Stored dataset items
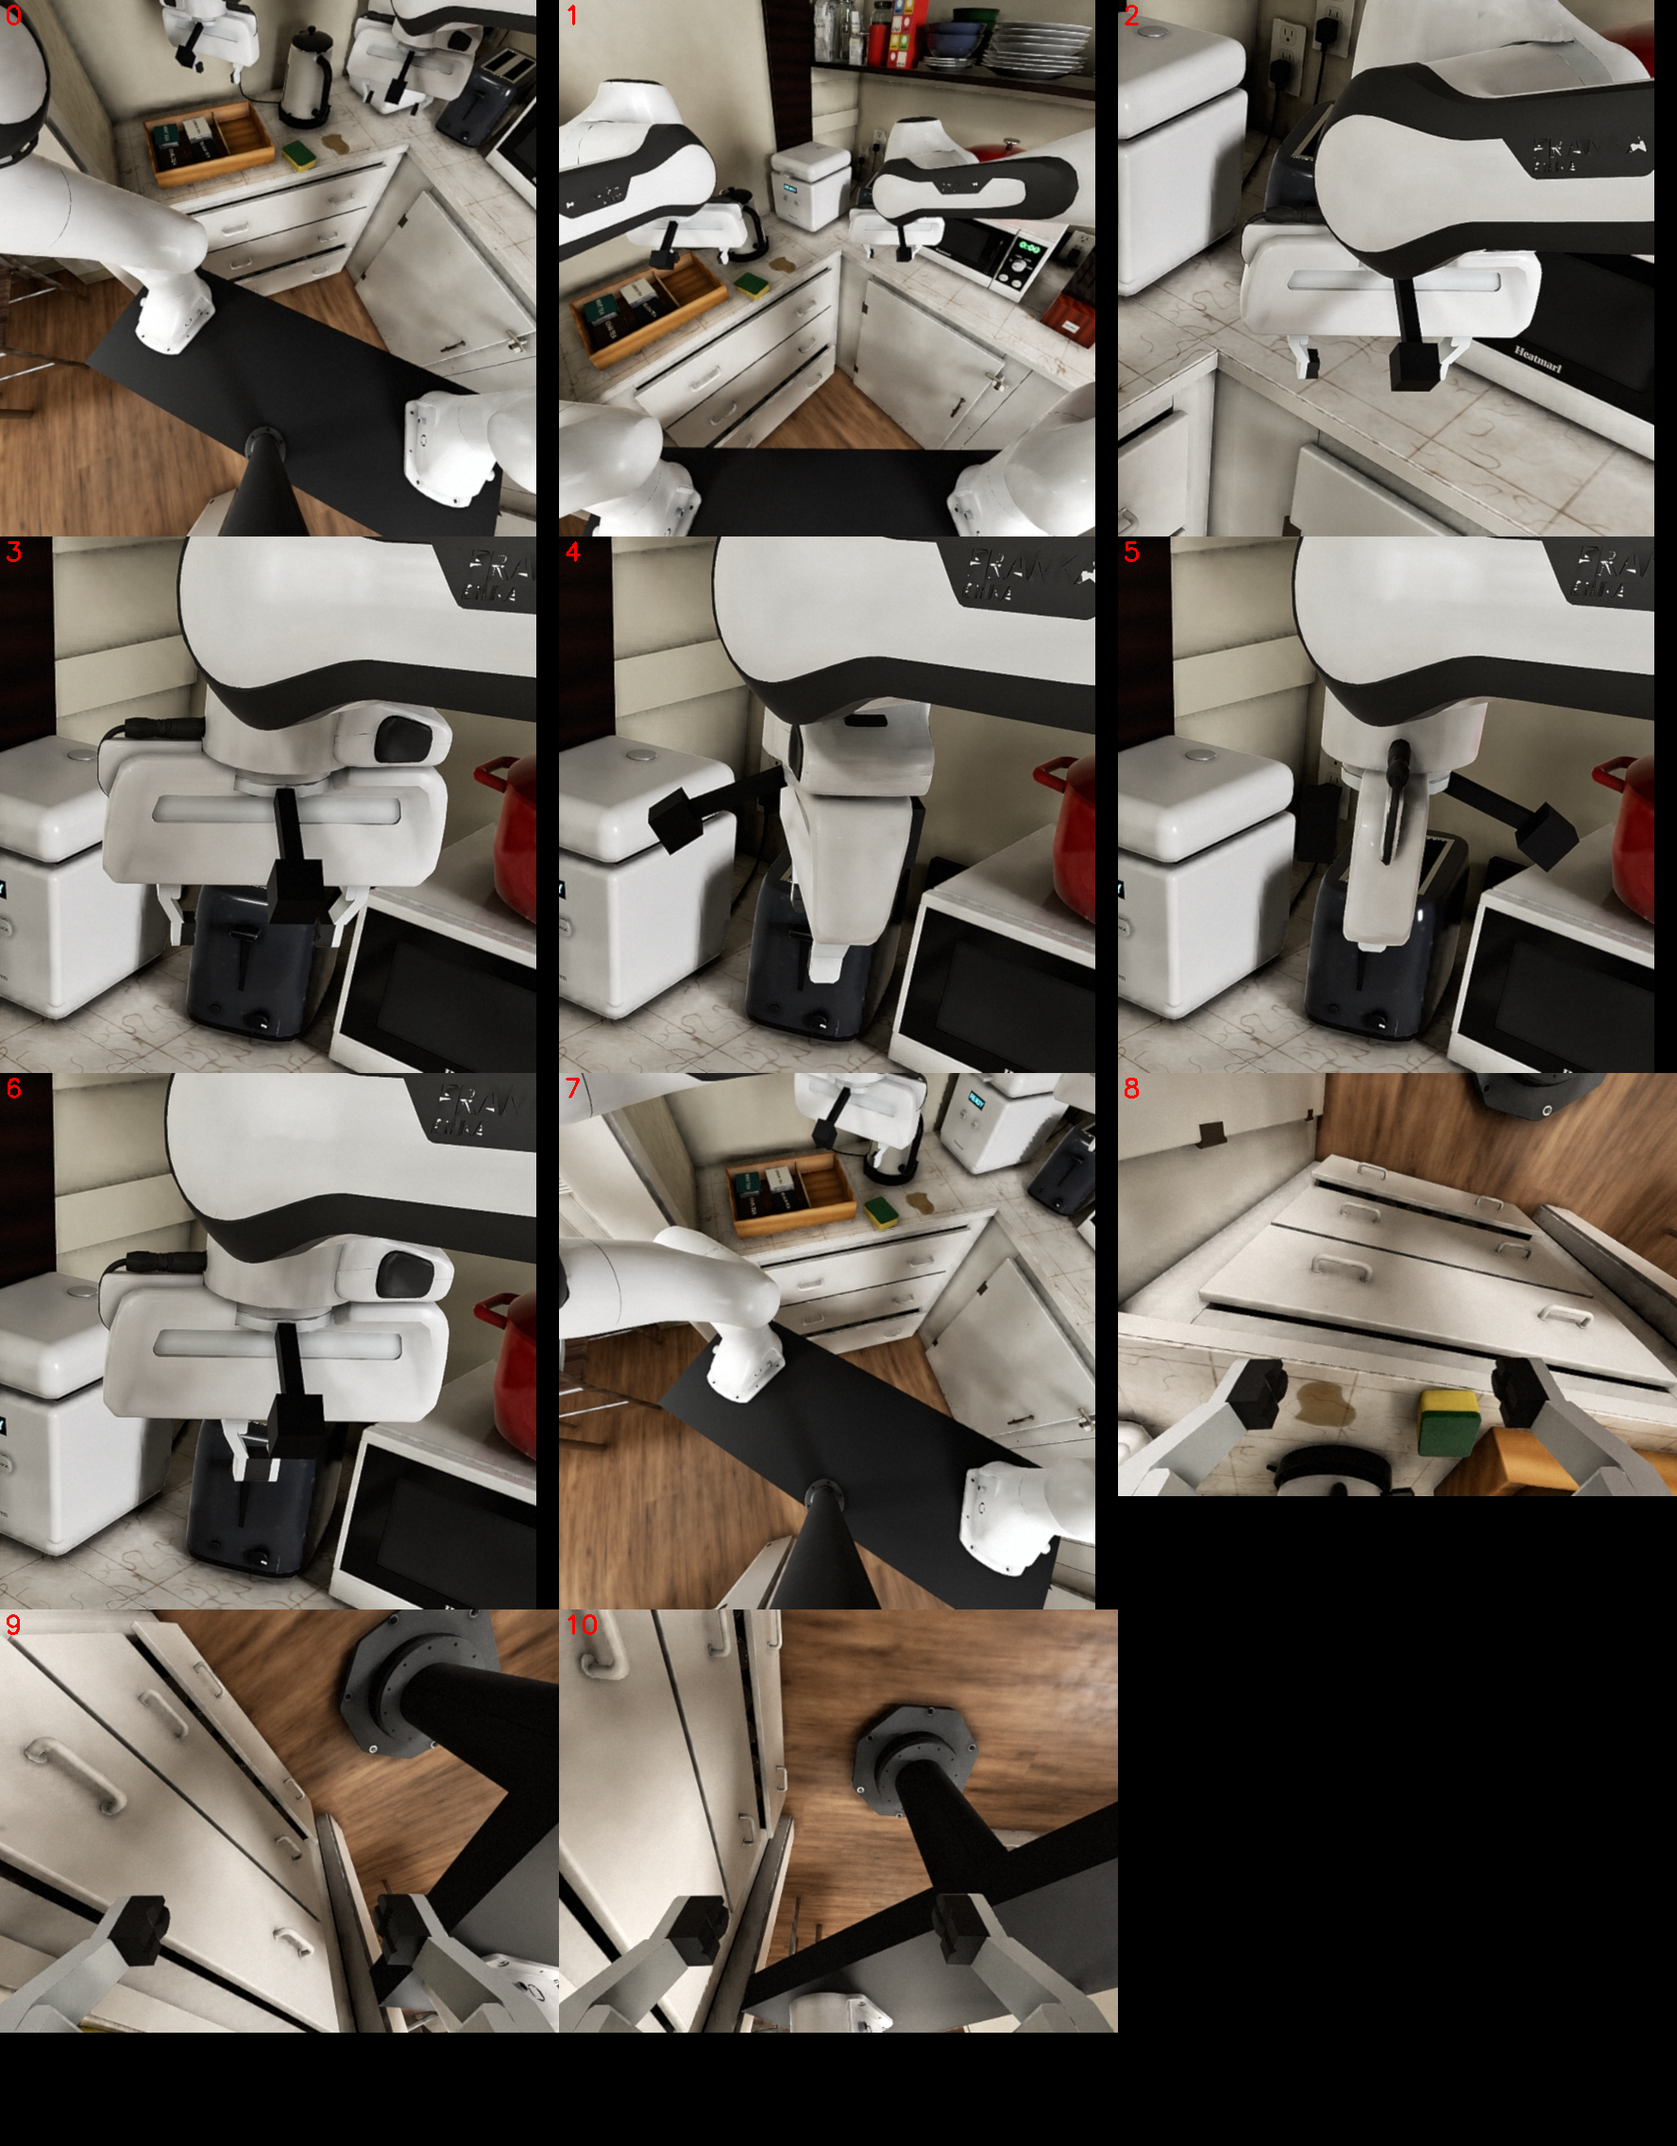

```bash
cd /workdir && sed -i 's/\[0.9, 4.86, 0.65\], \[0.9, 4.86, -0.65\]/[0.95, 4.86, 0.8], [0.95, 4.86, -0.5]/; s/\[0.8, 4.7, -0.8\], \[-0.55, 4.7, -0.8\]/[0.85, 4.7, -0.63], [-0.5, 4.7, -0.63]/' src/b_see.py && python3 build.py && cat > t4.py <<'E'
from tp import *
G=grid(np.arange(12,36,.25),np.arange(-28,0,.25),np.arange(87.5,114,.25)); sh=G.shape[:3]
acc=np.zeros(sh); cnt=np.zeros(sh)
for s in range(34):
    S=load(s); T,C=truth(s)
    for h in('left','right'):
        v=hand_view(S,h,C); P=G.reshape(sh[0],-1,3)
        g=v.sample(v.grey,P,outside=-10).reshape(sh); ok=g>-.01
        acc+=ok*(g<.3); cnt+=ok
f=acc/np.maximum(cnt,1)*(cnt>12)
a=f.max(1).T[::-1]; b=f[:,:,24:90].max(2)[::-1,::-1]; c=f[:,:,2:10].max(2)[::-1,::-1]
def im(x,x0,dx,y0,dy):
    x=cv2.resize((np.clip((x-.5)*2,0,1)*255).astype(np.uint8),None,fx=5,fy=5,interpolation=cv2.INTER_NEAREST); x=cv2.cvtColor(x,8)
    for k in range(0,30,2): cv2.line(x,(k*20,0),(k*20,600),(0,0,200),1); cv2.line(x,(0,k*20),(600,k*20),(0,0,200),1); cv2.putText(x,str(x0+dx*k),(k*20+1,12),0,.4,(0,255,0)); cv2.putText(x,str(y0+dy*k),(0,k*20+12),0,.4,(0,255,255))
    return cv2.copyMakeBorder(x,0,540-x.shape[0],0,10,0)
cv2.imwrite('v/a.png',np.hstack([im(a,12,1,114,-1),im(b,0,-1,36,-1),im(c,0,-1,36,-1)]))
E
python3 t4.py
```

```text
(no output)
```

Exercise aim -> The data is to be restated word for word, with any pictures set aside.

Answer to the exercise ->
```bash
cd /workdir && sed -i 's/\[0.9, 4.86, 0.65\], \[0.9, 4.86, -0.65\]/[0.95, 4.86, 0.8], [0.95, 4.86, -0.5]/; s/\[0.8, 4.7, -0.8\], \[-0.55, 4.7, -0.8\]/[0.85, 4.7, -0.63], [-0.5, 4.7, -0.63]/' src/b_see.py && python3 build.py && cat > t4.py <<'E'
from tp import *
G=grid(np.arange(12,36,.25),np.arange(-28,0,.25),np.arange(87.5,114,.25)); sh=G.shape[:3]
acc=np.zeros(sh); cnt=np.zeros(sh)
for s in range(34):
    S=load(s); T,C=truth(s)
    for h in('left','right'):
        v=hand_view(S,h,C); P=G.reshape(sh[0],-1,3)
        g=v.sample(v.grey,P,outside=-10).reshape(sh); ok=g>-.01
        acc+=ok*(g<.3); cnt+=ok
f=acc/np.maximum(cnt,1)*(cnt>12)
a=f.max(1).T[::-1]; b=f[:,:,24:90].max(2)[::-1,::-1]; c=f[:,:,2:10].max(2)[::-1,::-1]
def im(x,x0,dx,y0,dy):
    x=cv2.resize((np.clip((x-.5)*2,0,1)*255).astype(np.uint8),None,fx=5,fy=5,interpolation=cv2.INTER_NEAREST); x=cv2.cvtColor(x,8)
    for k in range(0,30,2): cv2.line(x,(k*20,0),(k*20,600),(0,0,200),1); cv2.line(x,(0,k*20),(600,k*20),(0,0,200),1); cv2.putText(x,str(x0+dx*k),(k*20+1,12),0,.4,(0,255,0)); cv2.putText(x,str(y0+dy*k),(0,k*20+12),0,.4,(0,255,255))
    return cv2.copyMakeBorder(x,0,540-x.shape[0],0,10,0)
cv2.imwrite('v/a.png',np.hstack([im(a,12,1,114,-1),im(b,0,-1,36,-1),im(c,0,-1,36,-1)]))
E
python3 t4.py
```

```text
(no output)
```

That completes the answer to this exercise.